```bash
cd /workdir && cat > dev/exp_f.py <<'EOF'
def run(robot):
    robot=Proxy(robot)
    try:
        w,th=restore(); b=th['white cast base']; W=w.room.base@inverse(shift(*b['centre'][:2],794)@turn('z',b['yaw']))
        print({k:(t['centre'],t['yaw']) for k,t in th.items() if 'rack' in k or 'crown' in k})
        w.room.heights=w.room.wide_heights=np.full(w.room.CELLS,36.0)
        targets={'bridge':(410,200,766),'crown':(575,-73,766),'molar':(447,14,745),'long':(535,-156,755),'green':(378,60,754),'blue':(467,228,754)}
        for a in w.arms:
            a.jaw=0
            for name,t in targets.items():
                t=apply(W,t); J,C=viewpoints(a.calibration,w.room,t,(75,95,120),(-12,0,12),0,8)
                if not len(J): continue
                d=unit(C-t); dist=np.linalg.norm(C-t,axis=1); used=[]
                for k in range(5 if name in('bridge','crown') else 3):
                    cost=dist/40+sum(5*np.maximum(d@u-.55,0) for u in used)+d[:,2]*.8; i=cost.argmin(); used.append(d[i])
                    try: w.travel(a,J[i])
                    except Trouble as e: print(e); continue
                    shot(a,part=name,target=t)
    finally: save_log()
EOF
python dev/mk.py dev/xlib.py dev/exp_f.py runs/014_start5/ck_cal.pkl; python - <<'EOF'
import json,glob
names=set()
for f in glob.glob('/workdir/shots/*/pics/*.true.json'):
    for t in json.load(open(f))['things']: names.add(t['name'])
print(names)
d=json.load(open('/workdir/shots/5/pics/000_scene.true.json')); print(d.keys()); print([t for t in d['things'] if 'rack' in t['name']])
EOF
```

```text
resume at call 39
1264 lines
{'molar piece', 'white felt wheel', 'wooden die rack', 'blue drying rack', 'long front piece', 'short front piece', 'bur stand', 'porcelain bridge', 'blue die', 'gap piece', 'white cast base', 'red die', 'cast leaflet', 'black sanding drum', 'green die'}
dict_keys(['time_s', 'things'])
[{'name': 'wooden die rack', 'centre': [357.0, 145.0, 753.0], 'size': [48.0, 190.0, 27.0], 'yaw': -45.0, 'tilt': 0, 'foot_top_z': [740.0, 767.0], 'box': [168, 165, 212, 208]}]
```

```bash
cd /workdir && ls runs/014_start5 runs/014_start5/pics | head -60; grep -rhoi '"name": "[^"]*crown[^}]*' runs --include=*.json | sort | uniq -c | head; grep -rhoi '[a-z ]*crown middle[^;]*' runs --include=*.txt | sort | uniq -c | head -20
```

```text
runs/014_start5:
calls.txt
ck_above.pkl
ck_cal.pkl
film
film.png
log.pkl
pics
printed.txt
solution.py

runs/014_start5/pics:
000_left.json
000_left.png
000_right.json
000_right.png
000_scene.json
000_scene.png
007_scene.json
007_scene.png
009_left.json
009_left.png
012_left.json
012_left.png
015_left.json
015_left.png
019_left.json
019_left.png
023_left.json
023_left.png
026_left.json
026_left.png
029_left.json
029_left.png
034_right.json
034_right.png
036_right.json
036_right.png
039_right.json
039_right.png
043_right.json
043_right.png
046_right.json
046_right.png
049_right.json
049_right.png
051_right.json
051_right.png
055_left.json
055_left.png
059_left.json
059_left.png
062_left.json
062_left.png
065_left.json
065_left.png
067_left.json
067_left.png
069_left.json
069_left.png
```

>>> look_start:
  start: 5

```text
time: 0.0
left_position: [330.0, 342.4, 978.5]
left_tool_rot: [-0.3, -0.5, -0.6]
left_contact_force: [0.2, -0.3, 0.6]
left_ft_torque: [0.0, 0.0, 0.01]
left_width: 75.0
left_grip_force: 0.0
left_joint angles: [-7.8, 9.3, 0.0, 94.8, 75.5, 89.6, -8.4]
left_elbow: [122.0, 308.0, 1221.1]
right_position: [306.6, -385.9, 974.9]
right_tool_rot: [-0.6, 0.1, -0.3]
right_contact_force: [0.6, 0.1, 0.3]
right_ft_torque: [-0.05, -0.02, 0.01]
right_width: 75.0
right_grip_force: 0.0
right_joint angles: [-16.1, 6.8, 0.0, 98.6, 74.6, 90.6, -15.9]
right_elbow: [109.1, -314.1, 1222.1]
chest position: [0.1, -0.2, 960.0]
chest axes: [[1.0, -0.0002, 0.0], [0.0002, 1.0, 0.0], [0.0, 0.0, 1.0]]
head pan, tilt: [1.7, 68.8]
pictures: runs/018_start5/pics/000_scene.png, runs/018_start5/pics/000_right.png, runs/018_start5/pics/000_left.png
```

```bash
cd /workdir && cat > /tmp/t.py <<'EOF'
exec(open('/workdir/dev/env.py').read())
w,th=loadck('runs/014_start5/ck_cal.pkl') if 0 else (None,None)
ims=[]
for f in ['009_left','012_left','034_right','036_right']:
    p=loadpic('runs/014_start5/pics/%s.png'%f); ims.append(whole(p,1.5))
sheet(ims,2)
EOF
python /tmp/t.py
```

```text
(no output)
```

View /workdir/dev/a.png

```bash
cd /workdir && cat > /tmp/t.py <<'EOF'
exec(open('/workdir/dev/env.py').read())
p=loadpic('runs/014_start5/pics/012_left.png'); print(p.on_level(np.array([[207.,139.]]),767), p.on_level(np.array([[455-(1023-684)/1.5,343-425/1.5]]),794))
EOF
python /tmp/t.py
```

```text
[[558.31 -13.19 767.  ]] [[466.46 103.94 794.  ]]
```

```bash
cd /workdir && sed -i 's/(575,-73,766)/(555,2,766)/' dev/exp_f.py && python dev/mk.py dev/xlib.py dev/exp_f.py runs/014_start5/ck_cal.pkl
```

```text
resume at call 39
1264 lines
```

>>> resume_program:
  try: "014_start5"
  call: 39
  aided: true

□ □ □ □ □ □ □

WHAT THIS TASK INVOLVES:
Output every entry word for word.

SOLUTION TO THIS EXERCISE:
```bash
cd /workdir && cat > dev/exp_f.py <<'EOF'
def run(robot):
    robot=Proxy(robot)
    try:
        w,th=restore(); b=th['white cast base']; W=w.room.base@inverse(shift(*b['centre'][:2],794)@turn('z',b['yaw']))
        print({k:(t['centre'],t['yaw']) for k,t in th.items() if 'rack' in k or 'crown' in k})
        w.room.heights=w.room.wide_heights=np.full(w.room.CELLS,36.0)
        targets={'bridge':(410,200,766),'crown':(575,-73,766),'molar':(447,14,745),'long':(535,-156,755),'green':(378,60,754),'blue':(467,228,754)}
        for a in w.arms:
            a.jaw=0
            for name,t in targets.items():
                t=apply(W,t); J,C=viewpoints(a.calibration,w.room,t,(75,95,120),(-12,0,12),0,8)
                if not len(J): continue
                d=unit(C-t); dist=np.linalg.norm(C-t,axis=1); used=[]
                for k in range(5 if name in('bridge','crown') else 3):
                    cost=dist/40+sum(5*np.maximum(d@u-.55,0) for u in used)+d[:,2]*.8; i=cost.argmin(); used.append(d[i])
                    try: w.travel(a,J[i])
                    except Trouble as e: print(e); continue
                    shot(a,part=name,target=t)
    finally: save_log()
EOF
python dev/mk.py dev/xlib.py dev/exp_f.py runs/014_start5/ck_cal.pkl; python - <<'EOF'
import json,glob
names=set()
for f in glob.glob('/workdir/shots/*/pics/*.true.json'):
    for t in json.load(open(f))['things']: names.add(t['name'])
print(names)
d=json.load(open('/workdir/shots/5/pics/000_scene.true.json')); print(d.keys()); print([t for t in d['things'] if 'rack' in t['name']])
EOF
```

```text
resume at call 39
1264 lines
{'molar piece', 'white felt wheel', 'wooden die rack', 'blue drying rack', 'long front piece', 'short front piece', 'bur stand', 'porcelain bridge', 'blue die', 'gap piece', 'white cast base', 'red die', 'cast leaflet', 'black sanding drum', 'green die'}
dict_keys(['time_s', 'things'])
[{'name': 'wooden die rack', 'centre': [357.0, 145.0, 753.0], 'size': [48.0, 190.0, 27.0], 'yaw': -45.0, 'tilt': 0, 'foot_top_z': [740.0, 767.0], 'box': [168, 165, 212, 208]}]
```

```bash
cd /workdir && ls runs/014_start5 runs/014_start5/pics | head -60; grep -rhoi '"name": "[^"]*crown[^}]*' runs --include=*.json | sort | uniq -c | head; grep -rhoi '[a-z ]*crown middle[^;]*' runs --include=*.txt | sort | uniq -c | head -20
```

```text
runs/014_start5:
calls.txt
ck_above.pkl
ck_cal.pkl
film
film.png
log.pkl
pics
printed.txt
solution.py

runs/014_start5/pics:
000_left.json
000_left.png
000_right.json
000_right.png
000_scene.json
000_scene.png
007_scene.json
007_scene.png
009_left.json
009_left.png
012_left.json
012_left.png
015_left.json
015_left.png
019_left.json
019_left.png
023_left.json
023_left.png
026_left.json
026_left.png
029_left.json
029_left.png
034_right.json
034_right.png
036_right.json
036_right.png
039_right.json
039_right.png
043_right.json
043_right.png
046_right.json
046_right.png
049_right.json
049_right.png
051_right.json
051_right.png
055_left.json
055_left.png
059_left.json
059_left.png
062_left.json
062_left.png
065_left.json
065_left.png
067_left.json
067_left.png
069_left.json
069_left.png
```

>>> look_start:
  start: 5

```text
time: 0.0
left_position: [330.0, 342.4, 978.5]
left_tool_rot: [-0.3, -0.5, -0.6]
left_contact_force: [0.2, -0.3, 0.6]
left_ft_torque: [0.0, 0.0, 0.01]
left_width: 75.0
left_grip_force: 0.0
left_joint angles: [-7.8, 9.3, 0.0, 94.8, 75.5, 89.6, -8.4]
left_elbow: [122.0, 308.0, 1221.1]
right_position: [306.6, -385.9, 974.9]
right_tool_rot: [-0.6, 0.1, -0.3]
right_contact_force: [0.6, 0.1, 0.3]
right_ft_torque: [-0.05, -0.02, 0.01]
right_width: 75.0
right_grip_force: 0.0
right_joint angles: [-16.1, 6.8, 0.0, 98.6, 74.6, 90.6, -15.9]
right_elbow: [109.1, -314.1, 1222.1]
chest position: [0.1, -0.2, 960.0]
chest axes: [[1.0, -0.0002, 0.0], [0.0002, 1.0, 0.0], [0.0, 0.0, 1.0]]
head pan, tilt: [1.7, 68.8]
pictures: runs/018_start5/pics/000_scene.png, runs/018_start5/pics/000_right.png, runs/018_start5/pics/000_left.png
```

```bash
cd /workdir && cat > /tmp/t.py <<'EOF'
exec(open('/workdir/dev/env.py').read())
w,th=loadck('runs/014_start5/ck_cal.pkl') if 0 else (None,None)
ims=[]
for f in ['009_left','012_left','034_right','036_right']:
    p=loadpic('runs/014_start5/pics/%s.png'%f); ims.append(whole(p,1.5))
sheet(ims,2)
EOF
python /tmp/t.py
```

```text
(no output)
```

View /workdir/dev/a.png

```bash
cd /workdir && cat > /tmp/t.py <<'EOF'
exec(open('/workdir/dev/env.py').read())
p=loadpic('runs/014_start5/pics/012_left.png'); print(p.on_level(np.array([[207.,139.]]),767), p.on_level(np.array([[455-(1023-684)/1.5,343-425/1.5]]),794))
EOF
python /tmp/t.py
```

```text
[[558.31 -13.19 767.  ]] [[466.46 103.94 794.  ]]
```

```bash
cd /workdir && sed -i 's/(575,-73,766)/(555,2,766)/' dev/exp_f.py && python dev/mk.py dev/xlib.py dev/exp_f.py runs/014_start5/ck_cal.pkl
```

```text
resume at call 39
1264 lines
```

>>> resume_program:
  try: "014_start5"
  call: 39
  aided: true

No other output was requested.